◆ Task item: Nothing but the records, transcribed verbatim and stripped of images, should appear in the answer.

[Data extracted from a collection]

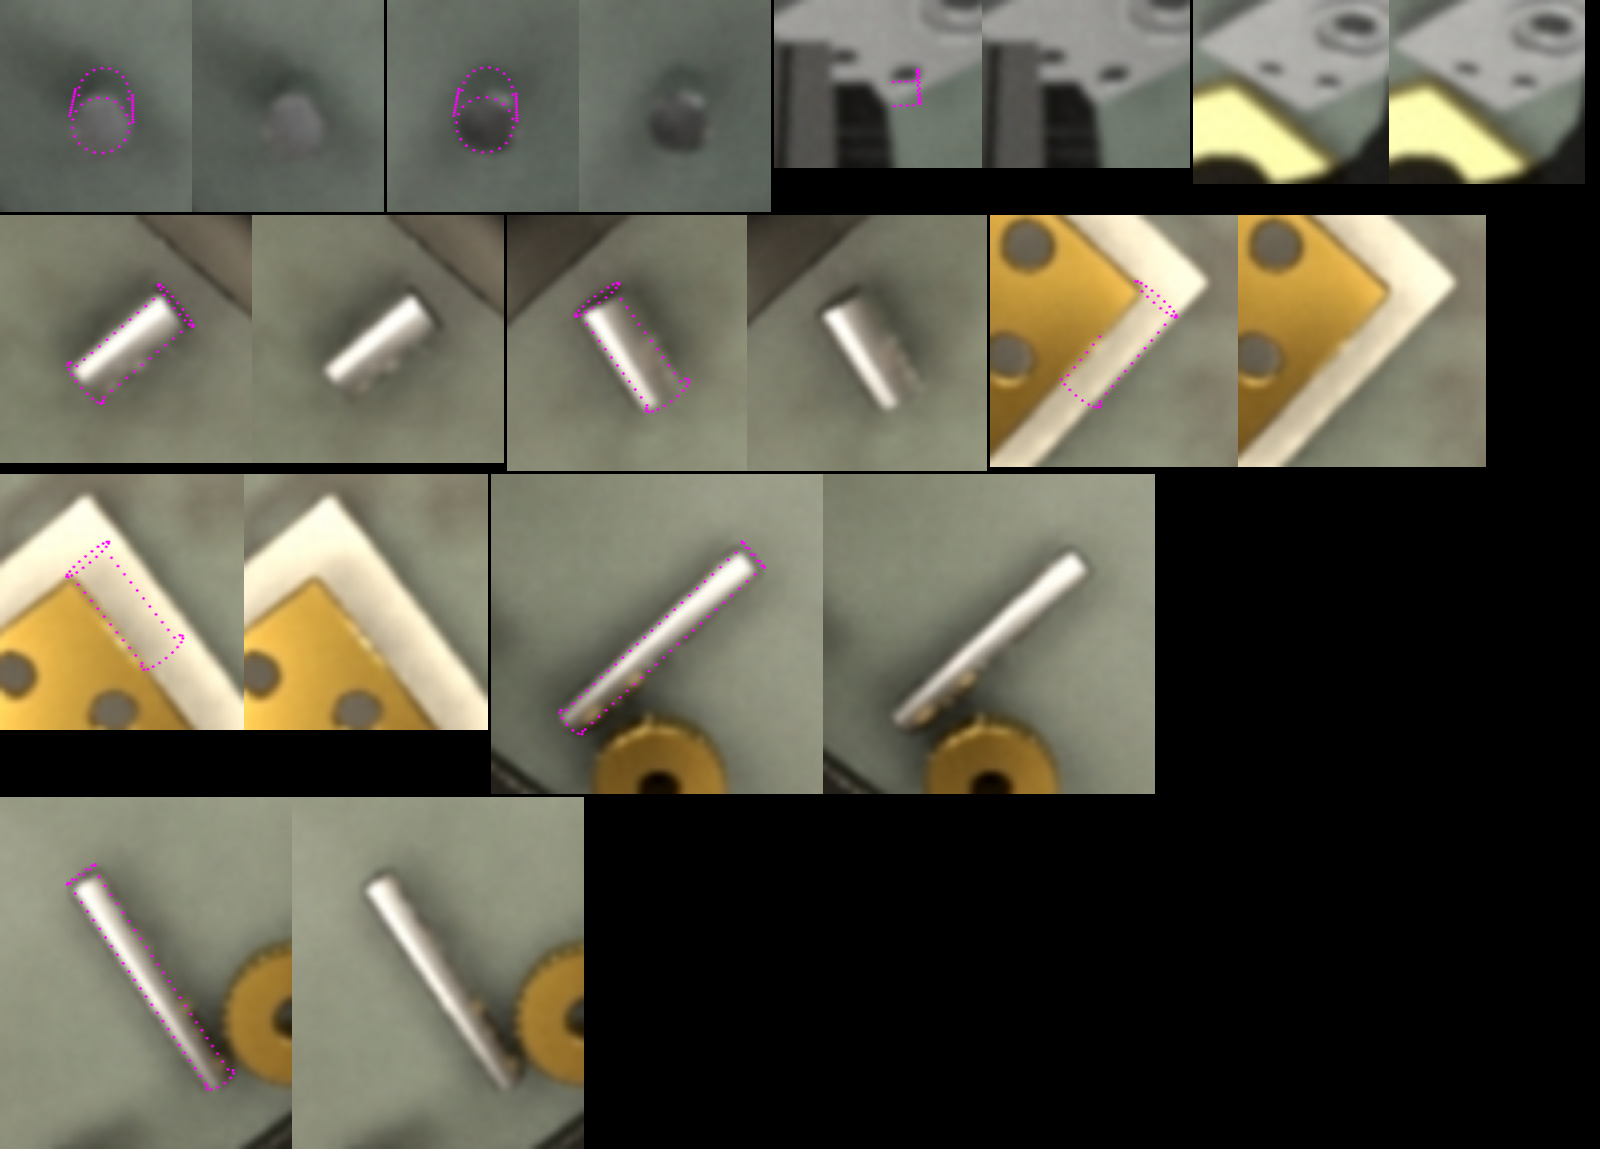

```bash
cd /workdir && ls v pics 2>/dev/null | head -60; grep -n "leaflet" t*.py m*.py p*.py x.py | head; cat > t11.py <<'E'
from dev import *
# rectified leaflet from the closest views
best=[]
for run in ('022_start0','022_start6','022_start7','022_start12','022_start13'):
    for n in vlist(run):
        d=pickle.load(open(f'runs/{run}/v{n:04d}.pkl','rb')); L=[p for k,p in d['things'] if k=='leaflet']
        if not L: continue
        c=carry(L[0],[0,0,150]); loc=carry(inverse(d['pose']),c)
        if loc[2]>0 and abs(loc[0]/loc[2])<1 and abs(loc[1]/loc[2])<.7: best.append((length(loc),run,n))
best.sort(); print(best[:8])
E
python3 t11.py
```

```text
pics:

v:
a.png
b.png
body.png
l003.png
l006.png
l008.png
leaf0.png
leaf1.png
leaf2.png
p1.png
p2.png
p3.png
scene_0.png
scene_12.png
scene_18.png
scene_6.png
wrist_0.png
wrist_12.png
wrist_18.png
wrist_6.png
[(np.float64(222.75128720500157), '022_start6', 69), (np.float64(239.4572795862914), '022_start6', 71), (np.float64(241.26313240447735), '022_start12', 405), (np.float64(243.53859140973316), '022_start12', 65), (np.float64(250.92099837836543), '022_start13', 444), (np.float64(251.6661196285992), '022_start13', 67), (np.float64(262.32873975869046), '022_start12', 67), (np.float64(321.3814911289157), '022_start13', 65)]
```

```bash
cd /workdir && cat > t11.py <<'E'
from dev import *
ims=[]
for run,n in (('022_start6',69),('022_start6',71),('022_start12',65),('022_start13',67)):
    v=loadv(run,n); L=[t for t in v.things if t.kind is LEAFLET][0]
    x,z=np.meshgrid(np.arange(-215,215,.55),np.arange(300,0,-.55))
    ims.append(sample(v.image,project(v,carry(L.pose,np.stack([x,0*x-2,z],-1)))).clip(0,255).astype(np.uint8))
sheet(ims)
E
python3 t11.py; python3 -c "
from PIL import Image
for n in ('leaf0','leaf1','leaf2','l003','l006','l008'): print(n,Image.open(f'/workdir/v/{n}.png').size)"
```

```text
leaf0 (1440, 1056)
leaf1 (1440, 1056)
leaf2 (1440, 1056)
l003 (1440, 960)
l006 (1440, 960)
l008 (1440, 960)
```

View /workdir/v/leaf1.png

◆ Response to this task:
```bash
cd /workdir && ls v pics 2>/dev/null | head -60; grep -n "leaflet" t*.py m*.py p*.py x.py | head; cat > t11.py <<'E'
from dev import *
# rectified leaflet from the closest views
best=[]
for run in ('022_start0','022_start6','022_start7','022_start12','022_start13'):
    for n in vlist(run):
        d=pickle.load(open(f'runs/{run}/v{n:04d}.pkl','rb')); L=[p for k,p in d['things'] if k=='leaflet']
        if not L: continue
        c=carry(L[0],[0,0,150]); loc=carry(inverse(d['pose']),c)
        if loc[2]>0 and abs(loc[0]/loc[2])<1 and abs(loc[1]/loc[2])<.7: best.append((length(loc),run,n))
best.sort(); print(best[:8])
E
python3 t11.py
```

```text
pics:

v:
a.png
b.png
body.png
l003.png
l006.png
l008.png
leaf0.png
leaf1.png
leaf2.png
p1.png
p2.png
p3.png
scene_0.png
scene_12.png
scene_18.png
scene_6.png
wrist_0.png
wrist_12.png
wrist_18.png
wrist_6.png
[(np.float64(222.75128720500157), '022_start6', 69), (np.float64(239.4572795862914), '022_start6', 71), (np.float64(241.26313240447735), '022_start12', 405), (np.float64(243.53859140973316), '022_start12', 65), (np.float64(250.92099837836543), '022_start13', 444), (np.float64(251.6661196285992), '022_start13', 67), (np.float64(262.32873975869046), '022_start12', 67), (np.float64(321.3814911289157), '022_start13', 65)]
```

```bash
cd /workdir && cat > t11.py <<'E'
from dev import *
ims=[]
for run,n in (('022_start6',69),('022_start6',71),('022_start12',65),('022_start13',67)):
    v=loadv(run,n); L=[t for t in v.things if t.kind is LEAFLET][0]
    x,z=np.meshgrid(np.arange(-215,215,.55),np.arange(300,0,-.55))
    ims.append(sample(v.image,project(v,carry(L.pose,np.stack([x,0*x-2,z],-1)))).clip(0,255).astype(np.uint8))
sheet(ims)
E
python3 t11.py; python3 -c "
from PIL import Image
for n in ('leaf0','leaf1','leaf2','l003','l006','l008'): print(n,Image.open(f'/workdir/v/{n}.png').size)"
```

```text
leaf0 (1440, 1056)
leaf1 (1440, 1056)
leaf2 (1440, 1056)
l003 (1440, 960)
l006 (1440, 960)
l008 (1440, 960)
```

View /workdir/v/leaf1.png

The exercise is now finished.